2. Bölüm: Korkuya Kucak Açanlar.
Halsey, Don't Play.
🪁
Derler ki; Kimsenin başaramadığını senin başarman değil, herkesin başardığını senin başaramaman asıl başarıdır.
Bazı sahneler acımaz.
Bazı sahneler acıtmaz.
Bazı ölümler ağlatır.
Bazı ölümler güldürür.
Ve bazı yaşamlar, öldüğünde ağlatacağından daha çok ağlatır.
"Asal, anladın mı?"
Dikkatim elimde döndürdüğüm kalemden dağılıp, başım kalktığında dürüst davranarak "Dinlemedim." dedim.
Kafamı kurcalayan onlarca şey varken ders dinleyemiyordum.
"Elektrokimyasal hücrelerden bahsediyorduk en son," dedi bakışlarını benden çekip tüm sınıfta gezdirerek. "Redoks reaksiyonuyla kendiliğinden gelişen elektrik akımını üretebiliyordu."
Dinlemeyi yine reddedip kafamı sırada kavuşturduğum kollarım arasına koydum. Betül Hocanın sakin ses tonu beni uykuya iterken gözlerimi açık tutmaya çalıştım. Üzerinden ne kadar geçtiğini bilmediğim bir sürenin ardından tanıdık zil çaldığında ayağı kalktım ve sınıftan çıktım.
İdare katına çıkarak müdür yardımcısı Ozan Hocanın odasına ilerledim. Kapalı olan kapıya hafifçe iki kere vurdum, birkaç saniye sonra gel sesi kulaklarıma dolduğunda kulbu indirdim ve kapıyı açtım. Direkt Ozan Hocayı gördüğümde aralık kapıdan "Hocam birşey konuşmak istiyorum, müsait misiniz?" dedim.

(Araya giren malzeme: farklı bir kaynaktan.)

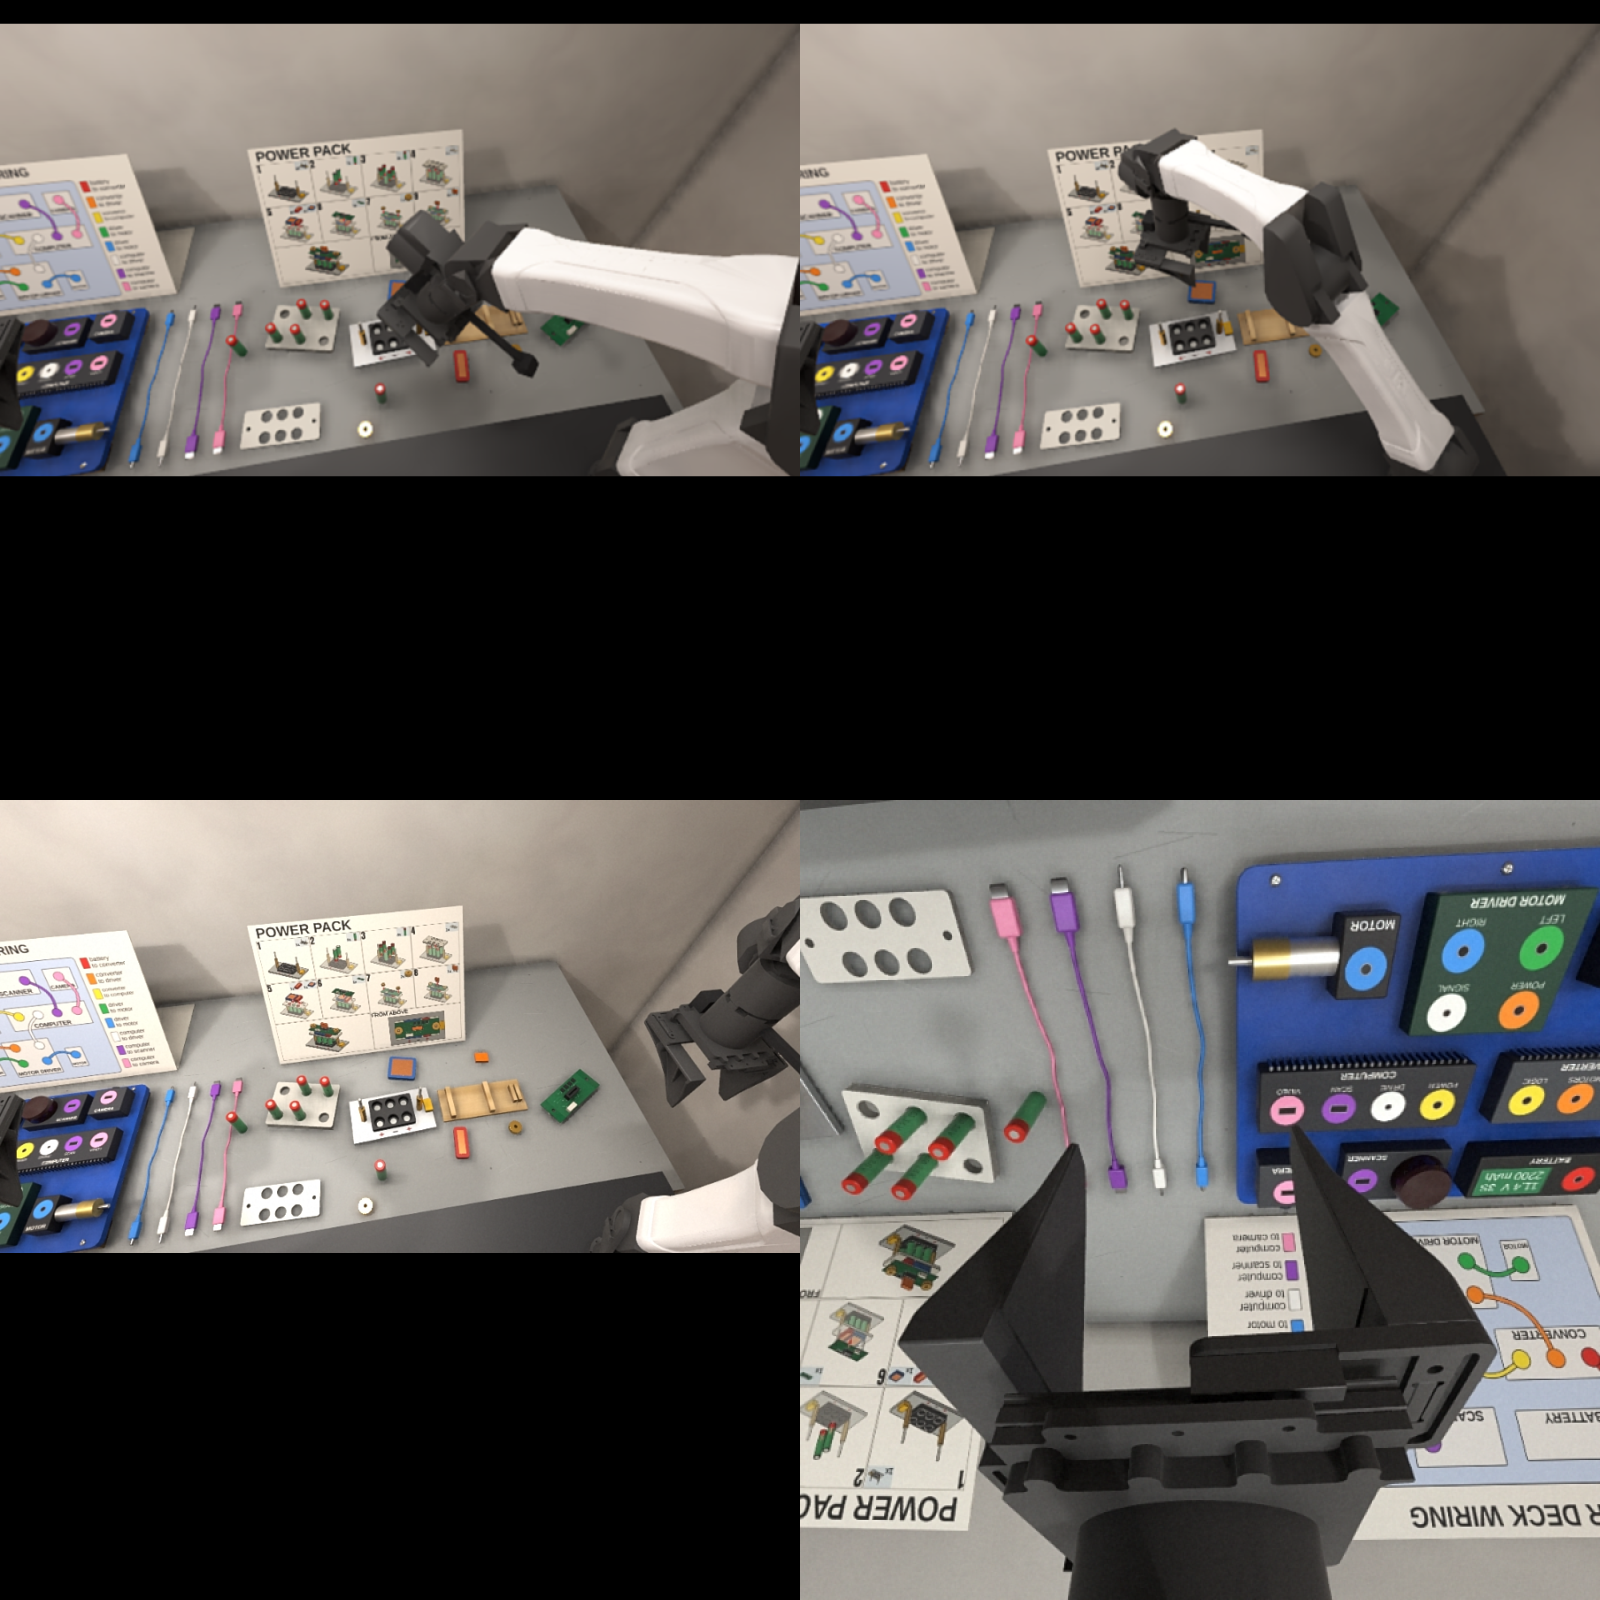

"Gel Asal," dediğinde kapıyı tamamen açtım. İçeri girerken flu bir şekilde sol tarafta bir karartı gördüm. Kim olduğunu görmek adına sol tarafa döndüğümde oturan ve kapıya doğru bakan Kenan Hocayı gördüm.
Bakışlarını ondan çekip "Sonra da gelebilirim," dedim.
"Gerek yok, gel konuşalım, Kenan'ın rahatsız olacağını sanmıyorum." Yeniden sola doğru baktığımda bana bakmayı bırakıp kucağındaki kağıtlarla ilgilenmeye devam ettiğini gördüm. Boş sandalyeye oturdum.
Sıktığım telefonu açtım, dün gelen mesajı buldum. Ekranı yavaşça Ozan Hocaya çevirdiğimde gözlerini kısıp okumaya başladı.
"Biliyorum, ben attırdım." dediğinde inanamayarak ona baktım.
"Hocam her yıl inatla girmediğimi biliyorsunuz, neden attırdınız?"
Elini masanın sağ alt kısmına uzattı, bir süre yokladıktan sonra aradığını bulmuş olacak ki elini çekti. Elinde bir kağıt vardı.
"Bak Asal, sen çok başarılısın." dedi kağıdı önüme doğru iterken. Ben kağıda bakarken konuşmaya devam etti. "Bu yıl sayısal'ın en iyileri için sınıf açıyoruz. Üniversite sınavında da ek puan getirisi olacak. Eğer o sınava girer ve başarını gösterirsen," derken parmağıyla kağıdın başını gösterdi. Kağıdın başlığı Sayısal Sınıfı'na Aday Öğrenciler'di. Hepsinin yanında imza bekleyen bir alan vardı. Ve en başta benim adım yazıyordu.
"İsminin yanına o imzayı ben atacağım."
Ses bu sefer arkadan gelmişti. Ben daha arkamı dönemeden Kenan Hoca ayağı kalktı. Elindeki kağıtlardan birini önüme verdi, Ozan Hoca'nın masaüstü kalemliğinden bir kurşun kalem alıp bana uzattı. Önümdeki kağıtta yine 2. dönemin son konularından olan İntegral'den bir soru vardı.